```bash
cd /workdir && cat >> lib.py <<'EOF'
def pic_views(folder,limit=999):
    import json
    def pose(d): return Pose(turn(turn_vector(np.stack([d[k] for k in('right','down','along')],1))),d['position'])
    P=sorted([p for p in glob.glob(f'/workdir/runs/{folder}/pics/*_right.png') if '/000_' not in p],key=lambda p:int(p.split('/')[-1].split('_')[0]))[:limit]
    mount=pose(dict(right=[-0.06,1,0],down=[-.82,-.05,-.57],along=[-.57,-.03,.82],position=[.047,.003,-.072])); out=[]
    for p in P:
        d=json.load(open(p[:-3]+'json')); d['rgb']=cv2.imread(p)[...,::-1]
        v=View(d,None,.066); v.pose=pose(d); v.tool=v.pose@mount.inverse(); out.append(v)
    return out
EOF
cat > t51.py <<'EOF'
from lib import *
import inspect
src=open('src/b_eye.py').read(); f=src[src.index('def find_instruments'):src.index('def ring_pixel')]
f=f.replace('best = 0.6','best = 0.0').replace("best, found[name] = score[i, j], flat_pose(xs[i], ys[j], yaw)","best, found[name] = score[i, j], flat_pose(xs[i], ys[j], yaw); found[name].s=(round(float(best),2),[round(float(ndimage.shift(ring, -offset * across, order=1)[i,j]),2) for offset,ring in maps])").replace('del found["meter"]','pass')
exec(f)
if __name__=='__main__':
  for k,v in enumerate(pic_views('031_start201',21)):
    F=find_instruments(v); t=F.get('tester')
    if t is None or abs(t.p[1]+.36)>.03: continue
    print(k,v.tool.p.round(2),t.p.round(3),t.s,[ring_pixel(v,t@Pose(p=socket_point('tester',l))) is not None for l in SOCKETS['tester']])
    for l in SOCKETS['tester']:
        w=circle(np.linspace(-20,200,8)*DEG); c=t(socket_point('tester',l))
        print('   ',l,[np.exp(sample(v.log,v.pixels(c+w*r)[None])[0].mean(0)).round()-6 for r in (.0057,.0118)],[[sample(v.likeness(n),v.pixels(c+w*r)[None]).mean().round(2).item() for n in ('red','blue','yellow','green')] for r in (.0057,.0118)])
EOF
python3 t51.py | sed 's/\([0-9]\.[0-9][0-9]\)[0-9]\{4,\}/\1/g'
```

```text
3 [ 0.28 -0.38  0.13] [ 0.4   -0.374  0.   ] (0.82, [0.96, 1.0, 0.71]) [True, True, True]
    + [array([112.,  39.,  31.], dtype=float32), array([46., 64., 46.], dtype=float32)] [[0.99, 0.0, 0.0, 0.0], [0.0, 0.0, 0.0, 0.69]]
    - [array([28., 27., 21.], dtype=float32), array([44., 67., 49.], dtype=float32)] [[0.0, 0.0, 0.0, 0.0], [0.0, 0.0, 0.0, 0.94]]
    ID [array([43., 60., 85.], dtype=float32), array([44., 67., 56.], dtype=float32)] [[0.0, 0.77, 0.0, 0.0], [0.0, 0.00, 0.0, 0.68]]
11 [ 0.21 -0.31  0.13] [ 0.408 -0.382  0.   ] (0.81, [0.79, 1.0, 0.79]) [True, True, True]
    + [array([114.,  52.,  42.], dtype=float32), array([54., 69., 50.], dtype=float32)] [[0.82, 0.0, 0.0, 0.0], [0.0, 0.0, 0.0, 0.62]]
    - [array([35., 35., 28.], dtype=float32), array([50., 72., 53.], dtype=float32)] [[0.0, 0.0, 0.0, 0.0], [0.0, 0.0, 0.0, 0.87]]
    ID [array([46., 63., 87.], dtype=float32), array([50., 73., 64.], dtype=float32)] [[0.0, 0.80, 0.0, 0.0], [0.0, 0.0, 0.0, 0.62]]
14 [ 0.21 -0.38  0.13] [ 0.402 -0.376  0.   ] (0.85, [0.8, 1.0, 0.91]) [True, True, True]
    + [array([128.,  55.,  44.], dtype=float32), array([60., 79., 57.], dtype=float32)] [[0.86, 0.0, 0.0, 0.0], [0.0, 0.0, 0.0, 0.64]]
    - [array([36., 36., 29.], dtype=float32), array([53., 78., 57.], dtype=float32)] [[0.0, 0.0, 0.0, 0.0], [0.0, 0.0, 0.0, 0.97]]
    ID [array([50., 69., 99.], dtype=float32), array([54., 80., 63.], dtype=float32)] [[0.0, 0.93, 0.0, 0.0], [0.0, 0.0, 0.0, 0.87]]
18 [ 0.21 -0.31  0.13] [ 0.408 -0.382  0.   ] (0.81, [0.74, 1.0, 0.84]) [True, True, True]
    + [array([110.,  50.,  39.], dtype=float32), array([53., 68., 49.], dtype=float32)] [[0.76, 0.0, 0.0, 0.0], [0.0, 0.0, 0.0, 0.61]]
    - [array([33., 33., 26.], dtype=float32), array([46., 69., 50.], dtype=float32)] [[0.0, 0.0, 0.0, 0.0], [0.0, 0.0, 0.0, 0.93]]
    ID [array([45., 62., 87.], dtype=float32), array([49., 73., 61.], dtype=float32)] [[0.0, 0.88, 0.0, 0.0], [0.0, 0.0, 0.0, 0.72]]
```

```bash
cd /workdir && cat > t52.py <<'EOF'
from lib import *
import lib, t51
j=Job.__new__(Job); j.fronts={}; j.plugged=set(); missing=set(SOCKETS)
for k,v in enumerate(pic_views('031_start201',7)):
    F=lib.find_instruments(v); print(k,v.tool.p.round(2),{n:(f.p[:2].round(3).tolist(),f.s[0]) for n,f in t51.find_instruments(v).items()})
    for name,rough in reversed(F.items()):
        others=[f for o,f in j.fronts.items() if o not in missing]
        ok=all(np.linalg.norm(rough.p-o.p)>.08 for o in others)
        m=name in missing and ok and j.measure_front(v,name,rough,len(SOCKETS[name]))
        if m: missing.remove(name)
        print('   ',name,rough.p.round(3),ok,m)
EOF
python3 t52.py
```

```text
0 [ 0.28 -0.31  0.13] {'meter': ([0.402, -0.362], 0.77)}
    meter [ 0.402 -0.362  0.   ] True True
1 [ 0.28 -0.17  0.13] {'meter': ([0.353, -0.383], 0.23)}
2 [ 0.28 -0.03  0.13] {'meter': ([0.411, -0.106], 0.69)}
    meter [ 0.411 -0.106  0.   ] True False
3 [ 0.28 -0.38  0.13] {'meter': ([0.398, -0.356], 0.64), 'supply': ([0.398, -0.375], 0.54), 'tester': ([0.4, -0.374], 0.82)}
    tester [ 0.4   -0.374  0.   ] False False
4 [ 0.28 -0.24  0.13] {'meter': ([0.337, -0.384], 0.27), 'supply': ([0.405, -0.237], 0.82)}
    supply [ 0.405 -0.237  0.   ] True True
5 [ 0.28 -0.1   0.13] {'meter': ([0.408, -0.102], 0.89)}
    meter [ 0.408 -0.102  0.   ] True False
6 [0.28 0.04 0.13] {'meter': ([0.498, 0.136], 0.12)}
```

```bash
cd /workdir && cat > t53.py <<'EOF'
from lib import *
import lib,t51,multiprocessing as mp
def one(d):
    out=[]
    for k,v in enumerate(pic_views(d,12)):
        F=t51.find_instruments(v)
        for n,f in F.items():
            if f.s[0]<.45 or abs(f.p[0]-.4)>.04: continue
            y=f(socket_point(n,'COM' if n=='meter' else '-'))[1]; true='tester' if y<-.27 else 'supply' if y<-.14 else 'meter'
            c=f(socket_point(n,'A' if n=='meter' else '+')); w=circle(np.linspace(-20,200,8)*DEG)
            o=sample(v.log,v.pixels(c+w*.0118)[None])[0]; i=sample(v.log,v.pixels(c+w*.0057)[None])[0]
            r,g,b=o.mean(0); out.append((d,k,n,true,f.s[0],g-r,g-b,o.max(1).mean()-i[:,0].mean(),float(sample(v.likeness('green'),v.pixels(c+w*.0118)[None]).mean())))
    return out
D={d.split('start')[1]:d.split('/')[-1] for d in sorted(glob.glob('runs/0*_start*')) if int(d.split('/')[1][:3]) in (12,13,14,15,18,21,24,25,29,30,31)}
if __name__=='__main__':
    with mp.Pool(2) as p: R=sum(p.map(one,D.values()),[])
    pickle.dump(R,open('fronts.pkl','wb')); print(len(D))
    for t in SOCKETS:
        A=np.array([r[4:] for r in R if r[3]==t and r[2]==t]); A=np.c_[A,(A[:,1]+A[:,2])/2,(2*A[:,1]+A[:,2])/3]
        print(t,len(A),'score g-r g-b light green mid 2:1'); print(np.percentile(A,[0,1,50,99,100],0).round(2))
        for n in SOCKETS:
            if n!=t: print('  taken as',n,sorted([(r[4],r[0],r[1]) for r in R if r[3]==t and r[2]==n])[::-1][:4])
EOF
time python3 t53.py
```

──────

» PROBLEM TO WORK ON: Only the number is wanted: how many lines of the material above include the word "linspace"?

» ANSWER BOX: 2